Of course, the nearby “premier mountain resort communities” of Avon and Edwards have allowed dispensaries, so spliff relief will only be a 10- or 15-minute drive west on I-70. And for those ski vacationers who base their travel decisions on such things, Vail rival Aspen and much of surrounding Pitkin County have also allowed dispensaries.

It’s possible, though, that Vail Police Chief Henninger was just trying to avoid the regulatory mess faced by Summit County Sheriff John Minor, who has seen seven out of 10 warrants served for grow operations in the past six months turn out to be for legal agricultural endeavors.

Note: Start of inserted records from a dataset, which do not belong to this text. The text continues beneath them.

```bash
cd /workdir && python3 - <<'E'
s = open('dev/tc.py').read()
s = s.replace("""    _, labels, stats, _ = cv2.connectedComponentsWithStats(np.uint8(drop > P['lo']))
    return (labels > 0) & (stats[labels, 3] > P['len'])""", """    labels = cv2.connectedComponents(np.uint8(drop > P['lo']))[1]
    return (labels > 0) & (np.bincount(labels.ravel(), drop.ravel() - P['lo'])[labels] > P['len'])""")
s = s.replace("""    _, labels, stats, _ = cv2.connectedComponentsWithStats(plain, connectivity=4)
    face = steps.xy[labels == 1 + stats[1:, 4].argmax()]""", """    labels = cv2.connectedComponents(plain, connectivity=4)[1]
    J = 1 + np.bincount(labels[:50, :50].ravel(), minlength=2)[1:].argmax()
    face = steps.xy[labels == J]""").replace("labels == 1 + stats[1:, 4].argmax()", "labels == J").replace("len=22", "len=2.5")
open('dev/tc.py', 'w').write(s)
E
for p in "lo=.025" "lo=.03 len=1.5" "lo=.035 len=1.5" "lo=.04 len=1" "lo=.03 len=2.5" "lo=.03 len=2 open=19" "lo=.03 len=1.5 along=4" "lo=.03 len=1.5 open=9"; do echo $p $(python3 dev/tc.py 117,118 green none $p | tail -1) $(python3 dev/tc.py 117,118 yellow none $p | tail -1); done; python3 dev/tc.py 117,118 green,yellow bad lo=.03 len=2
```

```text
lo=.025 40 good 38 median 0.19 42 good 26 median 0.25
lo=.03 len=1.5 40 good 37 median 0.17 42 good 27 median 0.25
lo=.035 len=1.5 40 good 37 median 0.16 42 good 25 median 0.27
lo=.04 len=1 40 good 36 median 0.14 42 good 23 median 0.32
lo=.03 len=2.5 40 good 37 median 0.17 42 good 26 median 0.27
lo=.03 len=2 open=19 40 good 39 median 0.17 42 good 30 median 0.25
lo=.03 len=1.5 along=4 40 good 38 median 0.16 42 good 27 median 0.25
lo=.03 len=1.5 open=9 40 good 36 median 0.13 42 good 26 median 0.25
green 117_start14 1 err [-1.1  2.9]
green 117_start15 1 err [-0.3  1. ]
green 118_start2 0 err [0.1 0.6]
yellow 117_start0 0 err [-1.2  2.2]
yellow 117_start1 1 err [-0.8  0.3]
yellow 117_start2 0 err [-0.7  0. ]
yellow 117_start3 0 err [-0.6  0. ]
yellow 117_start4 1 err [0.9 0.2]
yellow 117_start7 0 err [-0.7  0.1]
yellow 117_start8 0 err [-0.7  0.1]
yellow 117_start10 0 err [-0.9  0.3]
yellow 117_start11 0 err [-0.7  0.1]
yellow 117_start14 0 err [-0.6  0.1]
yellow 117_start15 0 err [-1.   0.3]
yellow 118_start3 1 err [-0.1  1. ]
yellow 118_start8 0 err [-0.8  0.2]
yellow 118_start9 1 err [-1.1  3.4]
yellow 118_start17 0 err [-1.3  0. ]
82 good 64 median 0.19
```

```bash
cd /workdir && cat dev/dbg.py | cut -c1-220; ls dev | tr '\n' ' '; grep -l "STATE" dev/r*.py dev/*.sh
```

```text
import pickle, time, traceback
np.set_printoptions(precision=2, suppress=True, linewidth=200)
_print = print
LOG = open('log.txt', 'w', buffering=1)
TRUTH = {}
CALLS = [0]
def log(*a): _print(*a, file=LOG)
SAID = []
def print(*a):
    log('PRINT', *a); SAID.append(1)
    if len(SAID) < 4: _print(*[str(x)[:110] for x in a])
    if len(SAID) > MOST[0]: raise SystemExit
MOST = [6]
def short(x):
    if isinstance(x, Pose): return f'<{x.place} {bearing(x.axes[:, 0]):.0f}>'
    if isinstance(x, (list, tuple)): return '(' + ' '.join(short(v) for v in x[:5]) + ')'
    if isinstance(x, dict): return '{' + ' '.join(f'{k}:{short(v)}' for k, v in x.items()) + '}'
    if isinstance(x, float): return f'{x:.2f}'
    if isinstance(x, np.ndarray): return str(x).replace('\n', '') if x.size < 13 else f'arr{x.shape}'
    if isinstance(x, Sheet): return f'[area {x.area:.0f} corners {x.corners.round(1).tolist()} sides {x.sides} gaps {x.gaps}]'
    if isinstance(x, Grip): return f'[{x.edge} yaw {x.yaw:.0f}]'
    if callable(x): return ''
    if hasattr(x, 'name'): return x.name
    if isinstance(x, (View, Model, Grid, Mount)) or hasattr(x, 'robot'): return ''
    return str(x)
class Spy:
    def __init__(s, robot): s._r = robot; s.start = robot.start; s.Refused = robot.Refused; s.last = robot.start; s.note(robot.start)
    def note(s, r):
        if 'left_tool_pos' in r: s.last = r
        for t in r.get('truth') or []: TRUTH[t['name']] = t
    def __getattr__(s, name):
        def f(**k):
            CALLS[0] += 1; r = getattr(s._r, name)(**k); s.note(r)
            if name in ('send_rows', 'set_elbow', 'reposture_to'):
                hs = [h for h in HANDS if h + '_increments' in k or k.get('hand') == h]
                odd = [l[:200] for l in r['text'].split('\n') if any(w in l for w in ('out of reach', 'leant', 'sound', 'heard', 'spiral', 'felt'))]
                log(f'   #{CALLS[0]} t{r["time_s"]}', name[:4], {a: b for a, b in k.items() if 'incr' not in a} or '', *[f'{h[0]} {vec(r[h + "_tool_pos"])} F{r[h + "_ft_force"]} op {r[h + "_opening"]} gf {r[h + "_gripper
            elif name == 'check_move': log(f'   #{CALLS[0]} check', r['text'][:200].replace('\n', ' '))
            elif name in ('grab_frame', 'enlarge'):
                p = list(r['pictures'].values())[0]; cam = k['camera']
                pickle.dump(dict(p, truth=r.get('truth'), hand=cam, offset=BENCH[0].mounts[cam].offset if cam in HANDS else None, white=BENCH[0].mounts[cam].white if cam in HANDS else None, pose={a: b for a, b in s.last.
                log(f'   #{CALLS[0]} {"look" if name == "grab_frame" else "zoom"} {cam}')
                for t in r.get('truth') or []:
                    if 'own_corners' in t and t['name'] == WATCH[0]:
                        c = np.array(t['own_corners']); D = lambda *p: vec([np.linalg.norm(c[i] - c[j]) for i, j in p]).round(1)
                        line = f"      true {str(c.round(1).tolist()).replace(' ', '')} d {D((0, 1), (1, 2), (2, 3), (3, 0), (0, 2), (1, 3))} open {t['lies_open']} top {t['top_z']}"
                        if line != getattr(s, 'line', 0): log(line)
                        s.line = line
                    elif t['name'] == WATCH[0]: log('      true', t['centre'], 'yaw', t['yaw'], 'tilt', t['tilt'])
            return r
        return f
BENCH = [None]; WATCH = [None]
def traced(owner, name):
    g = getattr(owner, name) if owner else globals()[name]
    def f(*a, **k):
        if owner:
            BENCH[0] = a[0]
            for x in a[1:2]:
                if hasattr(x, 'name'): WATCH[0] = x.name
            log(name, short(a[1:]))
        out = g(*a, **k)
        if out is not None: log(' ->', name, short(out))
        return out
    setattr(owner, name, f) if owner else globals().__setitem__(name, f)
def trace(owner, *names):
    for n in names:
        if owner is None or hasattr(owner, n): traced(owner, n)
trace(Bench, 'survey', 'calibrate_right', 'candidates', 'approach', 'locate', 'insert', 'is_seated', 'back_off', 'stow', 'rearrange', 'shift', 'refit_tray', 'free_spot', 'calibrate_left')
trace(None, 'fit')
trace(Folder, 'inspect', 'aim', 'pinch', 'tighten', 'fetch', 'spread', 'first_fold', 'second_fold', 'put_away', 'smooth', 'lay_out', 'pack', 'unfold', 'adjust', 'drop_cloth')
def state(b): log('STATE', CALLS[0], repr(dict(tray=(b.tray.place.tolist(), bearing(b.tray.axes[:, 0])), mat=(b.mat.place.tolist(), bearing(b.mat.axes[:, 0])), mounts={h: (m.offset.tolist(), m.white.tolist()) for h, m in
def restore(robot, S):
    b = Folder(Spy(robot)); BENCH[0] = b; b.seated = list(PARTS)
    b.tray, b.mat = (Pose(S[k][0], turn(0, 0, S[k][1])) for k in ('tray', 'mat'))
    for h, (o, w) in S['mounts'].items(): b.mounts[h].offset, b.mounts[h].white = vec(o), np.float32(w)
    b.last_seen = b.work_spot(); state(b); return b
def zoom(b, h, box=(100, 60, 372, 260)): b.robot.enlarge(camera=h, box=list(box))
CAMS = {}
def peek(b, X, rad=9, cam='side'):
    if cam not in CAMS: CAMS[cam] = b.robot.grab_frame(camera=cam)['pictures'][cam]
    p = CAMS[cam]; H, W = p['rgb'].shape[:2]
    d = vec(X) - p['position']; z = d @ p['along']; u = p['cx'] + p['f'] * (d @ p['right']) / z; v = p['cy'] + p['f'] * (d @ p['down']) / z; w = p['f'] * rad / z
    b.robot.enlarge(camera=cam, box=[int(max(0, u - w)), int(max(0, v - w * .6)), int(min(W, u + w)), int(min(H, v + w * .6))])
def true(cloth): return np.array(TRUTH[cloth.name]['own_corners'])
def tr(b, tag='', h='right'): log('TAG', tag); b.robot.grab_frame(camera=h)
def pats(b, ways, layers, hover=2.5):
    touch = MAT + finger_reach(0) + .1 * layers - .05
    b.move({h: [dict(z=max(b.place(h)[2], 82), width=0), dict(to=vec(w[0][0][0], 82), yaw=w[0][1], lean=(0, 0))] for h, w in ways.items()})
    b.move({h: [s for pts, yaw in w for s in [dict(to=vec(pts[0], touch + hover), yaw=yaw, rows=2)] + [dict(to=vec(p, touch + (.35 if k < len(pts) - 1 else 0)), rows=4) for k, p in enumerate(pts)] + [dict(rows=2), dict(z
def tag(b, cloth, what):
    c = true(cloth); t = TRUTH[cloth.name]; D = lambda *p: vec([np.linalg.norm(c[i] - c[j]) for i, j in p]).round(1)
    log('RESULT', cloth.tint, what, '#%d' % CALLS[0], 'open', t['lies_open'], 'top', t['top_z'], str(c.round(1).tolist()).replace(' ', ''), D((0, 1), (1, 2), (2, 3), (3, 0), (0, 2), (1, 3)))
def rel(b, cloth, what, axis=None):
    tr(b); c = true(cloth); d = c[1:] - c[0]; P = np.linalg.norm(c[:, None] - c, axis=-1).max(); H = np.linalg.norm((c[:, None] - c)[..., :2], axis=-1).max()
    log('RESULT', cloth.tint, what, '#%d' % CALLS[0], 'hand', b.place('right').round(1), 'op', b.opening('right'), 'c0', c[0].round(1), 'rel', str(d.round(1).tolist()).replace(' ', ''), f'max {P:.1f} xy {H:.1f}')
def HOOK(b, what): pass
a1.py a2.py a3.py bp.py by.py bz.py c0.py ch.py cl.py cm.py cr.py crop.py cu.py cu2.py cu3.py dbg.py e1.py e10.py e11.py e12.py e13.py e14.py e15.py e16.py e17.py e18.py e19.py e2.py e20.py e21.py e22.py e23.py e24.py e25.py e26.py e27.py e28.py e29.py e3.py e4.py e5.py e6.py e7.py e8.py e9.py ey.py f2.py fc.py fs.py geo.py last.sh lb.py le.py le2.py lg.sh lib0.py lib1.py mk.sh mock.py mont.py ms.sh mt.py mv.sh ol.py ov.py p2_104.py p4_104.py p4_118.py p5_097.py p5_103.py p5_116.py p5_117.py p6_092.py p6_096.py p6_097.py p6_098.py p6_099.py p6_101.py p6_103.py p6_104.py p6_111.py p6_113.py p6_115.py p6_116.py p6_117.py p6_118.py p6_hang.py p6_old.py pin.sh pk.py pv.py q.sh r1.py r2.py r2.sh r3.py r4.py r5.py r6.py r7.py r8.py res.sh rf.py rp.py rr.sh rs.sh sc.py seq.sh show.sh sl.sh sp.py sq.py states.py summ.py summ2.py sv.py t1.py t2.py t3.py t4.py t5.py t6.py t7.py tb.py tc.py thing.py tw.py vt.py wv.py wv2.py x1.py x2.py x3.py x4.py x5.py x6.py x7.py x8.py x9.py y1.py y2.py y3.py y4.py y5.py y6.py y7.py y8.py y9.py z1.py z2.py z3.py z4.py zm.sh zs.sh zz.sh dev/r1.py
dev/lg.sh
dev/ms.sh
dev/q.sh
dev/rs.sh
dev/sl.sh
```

Minor told the Summit Daily News the state doesn’t notify local law enforcement of who’s legal, requiring cops to serve warrants and then sort through paper work. That’s meant some embarrassing situations for police, including one incident in which the cops confiscated pot plants and lovingly watered them at the station to keep them alive until the grower’s legal status could be confirmed. Failing to do so could have meant a hefty lawsuit, with plants valued at $5,000 a pop.

State Rep. Christine Scanlan, D-Dillon, said she sympathizes with the sheriff but doubt the state legislature will tackle the problem and pass a bill mandating better state regulation, largely because of the down economy and lack of funds for such a bureaucracy. Minor said he doubts there’s political will in an election year.

“I don’t even know if (the legislature) will touch this in 2010 simply because it’s an election year, and politics has a strange way” of affecting such matters, he told the paper.